The appellees asserted that Section 4 of the Act, by limiting the uses to which they may put their lands and the structures they may construct thereon, deprives them of their property without due process of law. We find this assertion to be without merit. Section 4 of the Act does not deprive appellees of their property, or of the use of their property; it simply regulates the use of that property. Reasonable restrictions upon the use of property in the interest of the public health, welfare, morals, and safety are valid exercises of the State's police power. E.g., City of Miami Beach v. Ocean & Inland Company, 147 Fla. 480, 3 So. 2d 364 (1941). The restrictions imposed by Section 4 of the Act are reasonable, in light of the legislative intent expressed in Section 1 of the Act to preserve the natural beauty of Manasota Key.

*742 SECTIONS 5, 6 and 7

Sections 5, 6 and 7 also attempt to regulate the use of property within the District established by the Act. Appellees contend, however, that these Sections are vague and uncertain and are an unconstitutional delegation of legislative authority to the administrative and judicial agencies charged with applying and enforcing the provisions of the Act. As this Court stated in Conner v. Joe Hatton, Inc., 216 So. 2d 209 (Fla. 1968):

"When [a] statute is couched in vague and uncertain terms or is so broad in scope that no one can say with certainty, from the terms of the law itself, what would be deemed an infringement of the law, it must be held unconstitutional as attempting to grant to the administrative body the power to say what the law shall be. ..."

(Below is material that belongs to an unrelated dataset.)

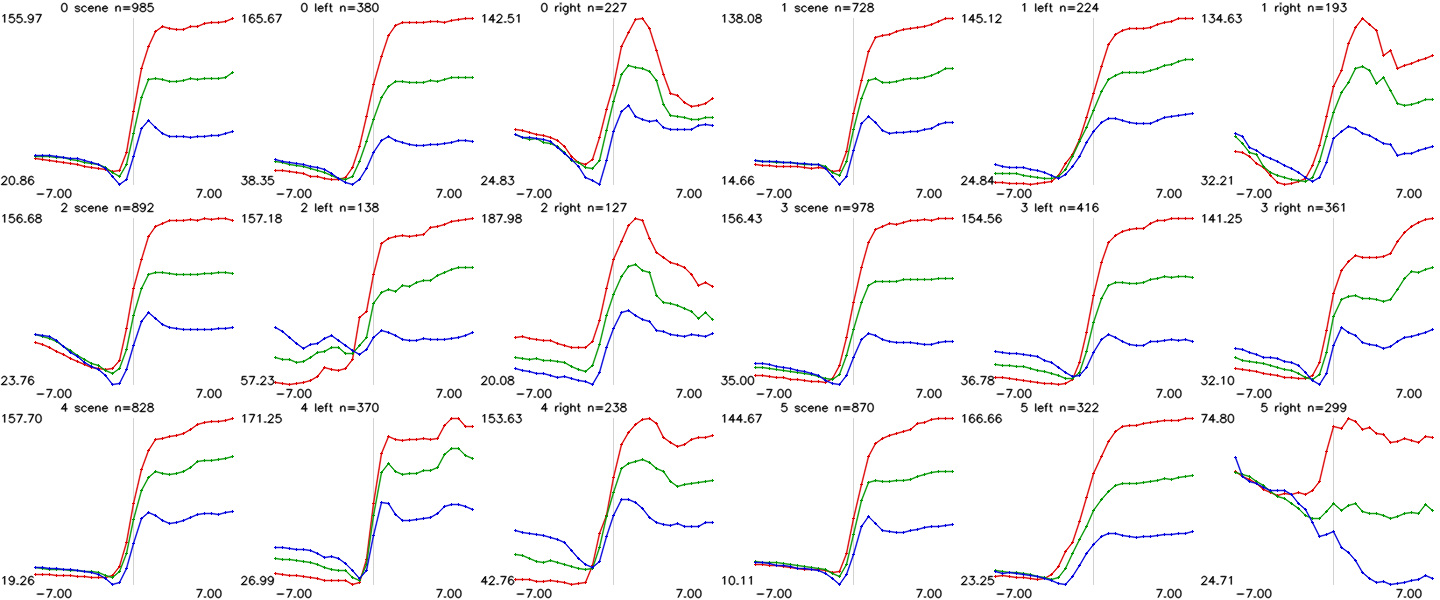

The State argues that the reference in Section 5 to "the general laws of the State of Florida" may be read into Sections 6 and 7 as well, and that the general laws of the State concerning wildlife sanctuaries, marinelife sanctuaries, and air and water pollution eliminate any apparent ambiguities in these Sections. Our research, however, has unearthed no Florida statute which defines `wildlife sanctuary' or which provides protection to animals located in areas denominated as such. Therefore, all that Section 5 of the Act does is declare Manasota Key to be a wildlife sanctuary. It does not, even by reference, provide that wildlife on Manasota Key be protected or treated any differently than in any other area of the State.

Similarly, the first sentence of Section 6 simply denominates Manasota Key as a marinelife sanctuary. It does not define that term or attempt to regulate any conduct with respect to marine life located there, and there does not appear to be any Florida statute which could conceivably be incorporated into this sentence to give it any substantive effect. The last two sentences of Section 6 also contain no restriction or regulation of any conduct or activities within the District. These sentences simply `encourage' the protection of marine nursery and breeding areas and provide that the designation of the District as a marinelife sanctuary shall not be construed to prohibit any fishing within the District.

The second sentence of Section 6 does attempt to prohibit certain activities within the District, specifically, "undue or unreasonable dredging, filling or disturbance of submerged bottoms". Similarly, Section 7 attempts to prohibit "unreasonable destruction of natural vegetation" which would be "harmful" or which would "significantly contribute to air and water pollution". The Act, however, does not provide us with any definition of `undue', `unreasonable', `harmful', or `significantly contribute'. The Act does not contain any standards or guidelines to aid any court or administrative body in interpreting these terms. The determination of what conduct falls within the proscription of these ambiguous provisions is left to the unbridled discretion of those responsible for applying and enforcing the Act. This amounts to an unrestricted delegation of legislative authority, in violation of the Florida Constitution, Article II, Section 3, F.S.A.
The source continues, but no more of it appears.